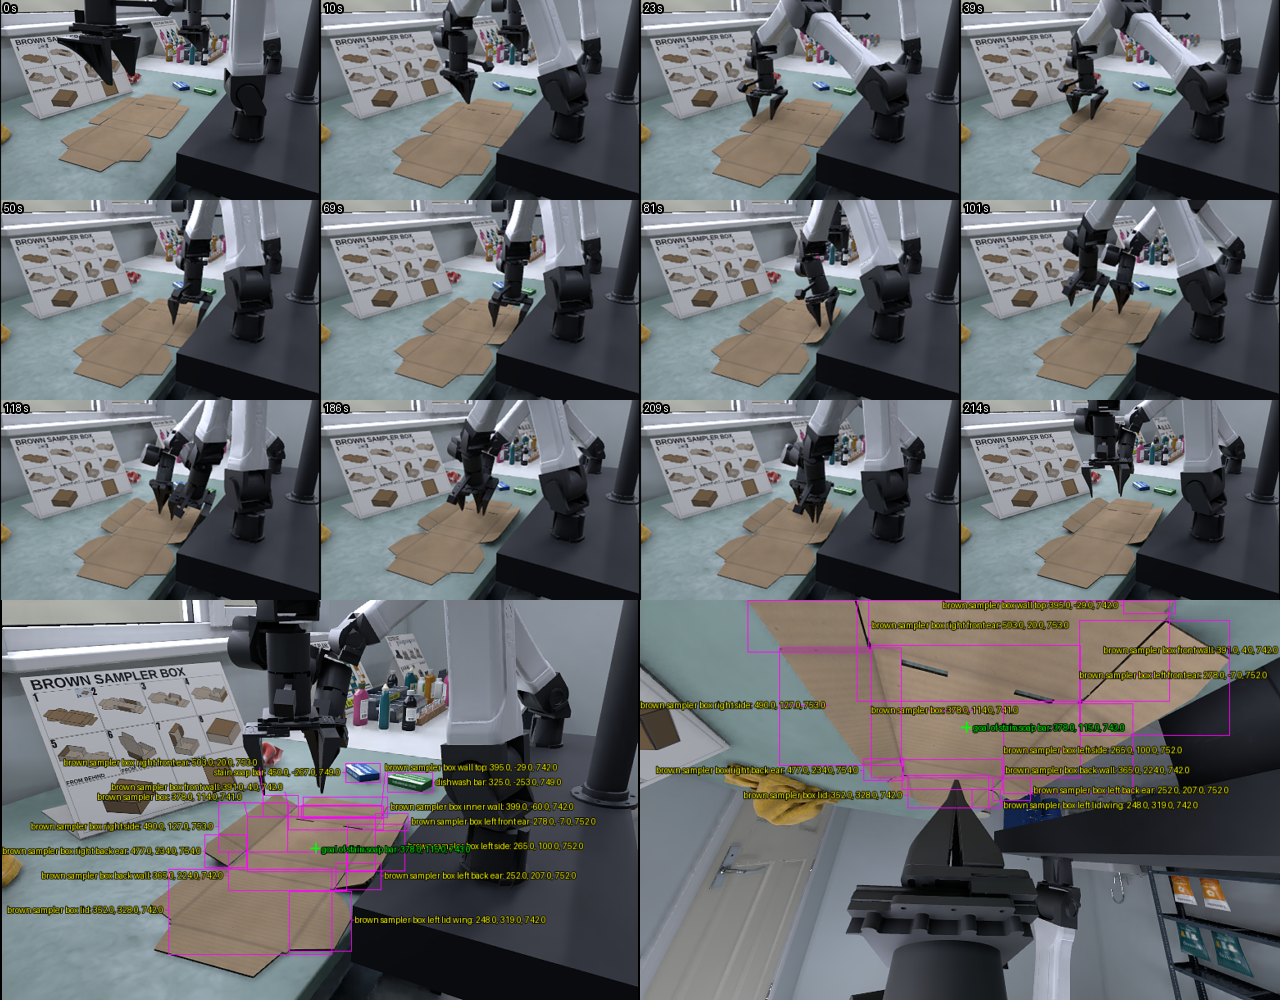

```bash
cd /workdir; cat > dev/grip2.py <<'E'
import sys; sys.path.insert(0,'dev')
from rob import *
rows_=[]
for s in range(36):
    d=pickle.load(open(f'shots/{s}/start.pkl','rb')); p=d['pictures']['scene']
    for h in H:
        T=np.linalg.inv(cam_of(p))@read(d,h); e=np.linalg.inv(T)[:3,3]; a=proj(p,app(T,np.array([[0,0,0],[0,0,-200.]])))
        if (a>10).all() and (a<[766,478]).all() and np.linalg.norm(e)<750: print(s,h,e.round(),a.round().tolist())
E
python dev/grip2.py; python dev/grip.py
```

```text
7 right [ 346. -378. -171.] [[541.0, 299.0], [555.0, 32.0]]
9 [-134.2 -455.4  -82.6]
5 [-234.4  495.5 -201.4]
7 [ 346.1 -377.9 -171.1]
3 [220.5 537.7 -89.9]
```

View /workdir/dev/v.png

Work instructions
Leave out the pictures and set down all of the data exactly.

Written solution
```bash
cd /workdir; cat > dev/grip2.py <<'E'
import sys; sys.path.insert(0,'dev')
from rob import *
rows_=[]
for s in range(36):
    d=pickle.load(open(f'shots/{s}/start.pkl','rb')); p=d['pictures']['scene']
    for h in H:
        T=np.linalg.inv(cam_of(p))@read(d,h); e=np.linalg.inv(T)[:3,3]; a=proj(p,app(T,np.array([[0,0,0],[0,0,-200.]])))
        if (a>10).all() and (a<[766,478]).all() and np.linalg.norm(e)<750: print(s,h,e.round(),a.round().tolist())
E
python dev/grip2.py; python dev/grip.py
```

```text
7 right [ 346. -378. -171.] [[541.0, 299.0], [555.0, 32.0]]
9 [-134.2 -455.4  -82.6]
5 [-234.4  495.5 -201.4]
7 [ 346.1 -377.9 -171.1]
3 [220.5 537.7 -89.9]
```

View /workdir/dev/v.png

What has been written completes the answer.